This Article is From Nov 22, 2009

Oldest carbon 'discovered' in universe

Washington:

Astronomers have discovered the oldest and most distant carbon in the universe, but they claim that there is not enough of it to support the theories of how the universe lit up.

In the early universe, a dark pervasive fog of neutral hydrogen gas lurked everywhere. Planetary scientists believe this fog cleared when the first stars formed to emit light.

There is a close connection between the amount of light and carbon produced in stars. But adding up all the 13-billion-year-old carbon detected, an international team came to the conclusion the amount of carbon, and therefore the number of massive stars, was insufficient to lift the fog.

"So light must come from somewhere else, perhaps an unknown population of quasars, or stars that lock-up more of their carbon, or carbon hidden in unobserved states," Dr Emma Ryan-Weber of Swinburne University of Technology, who led the team, said.

When the universe began with the Big Bang only hydrogen and helium existed. The astronomers know the carbon they have discovered is old because it was detected in infrared wavelength rather than in the ultra-violet as on Earth.

The universe has expanded so much since the Big Bang that the wavelength of the light from carbon atoms has stretched from 155 to 1085 nanometres by the time it reaches the Earth.

Even though astronomers have been observing intergalactic carbon for many years, no-one had tried to detect it in the early Universe, because this involved looking in the near-infra-red.

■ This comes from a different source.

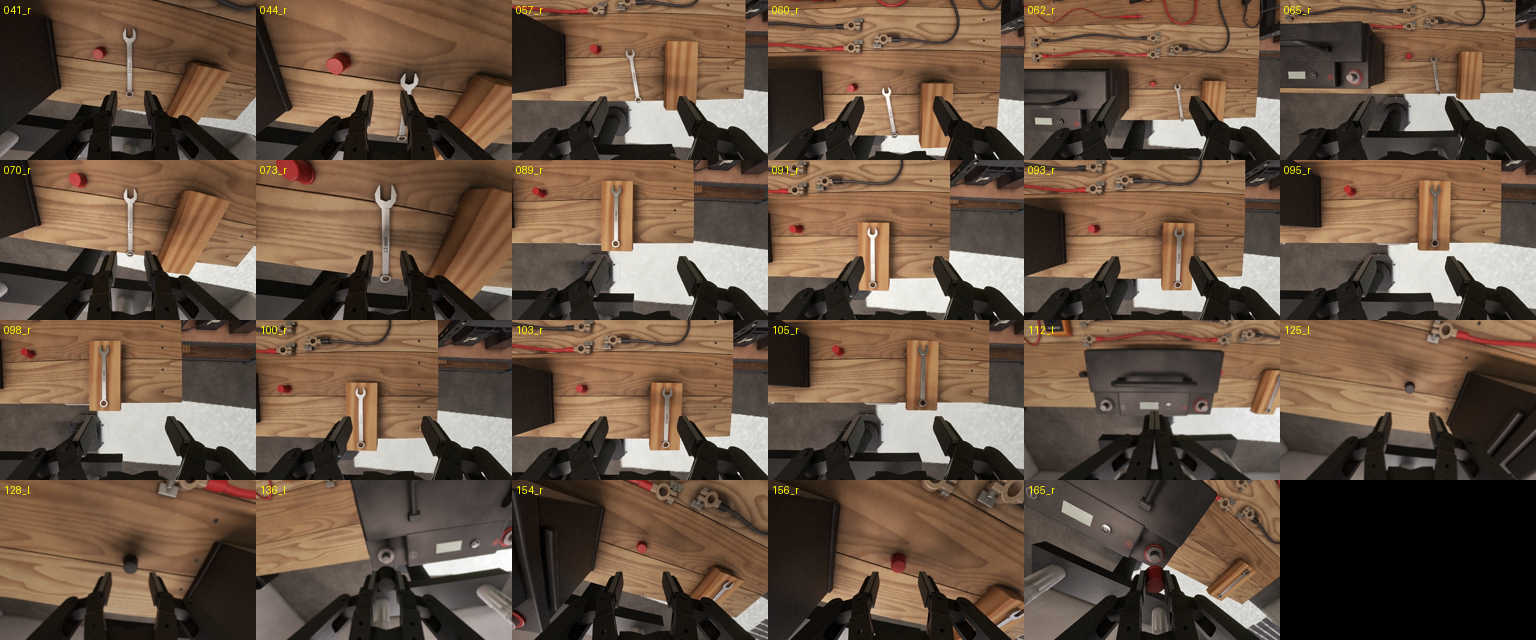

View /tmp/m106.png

Observations in the near-infrared are challenging because of the interference of intense 'airglow' lines in the night sky.

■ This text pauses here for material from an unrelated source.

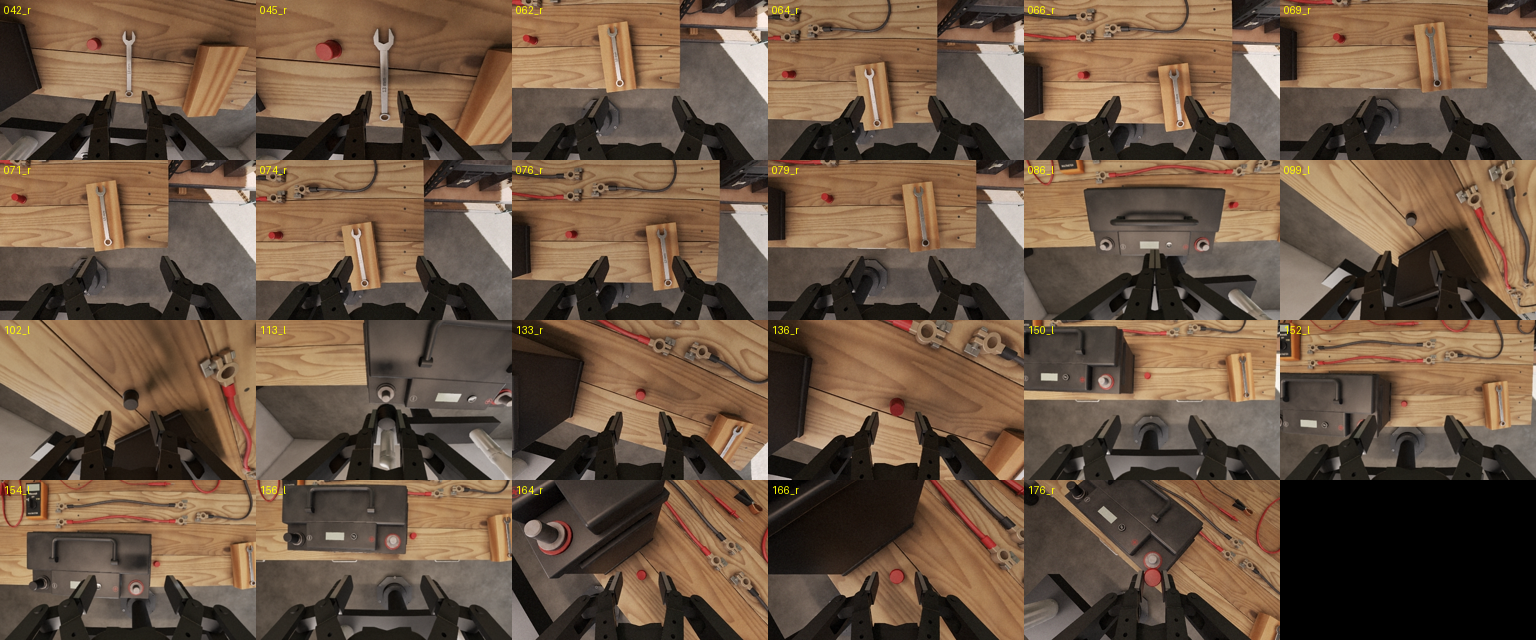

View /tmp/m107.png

The details surrounding the end of the dark Universe, a process know as re-ionisation, are among the last mysteries of modern cosmology.

Astronomers have yet to discover when the starlight from the first galaxies lit up the Universe, ionising the surrounding neutral hydrogen gas. And they don't know how massive these galaxies were, or whether they contained the same types of stars as we see today.

Even measurements suggesting the greatest number of galaxies in the early Universe could only lead to just enough light to lift the fog if the conditions are tweaked in the right way. Emma's survey of intergalactic carbon in the early universe provides a completely independent measure of the amount of starlight.

"A lot more starlight is needed to lift the fog. It's like going from a visibility of a metre to being able to see a kilometre down the road," Ryan-Weber said.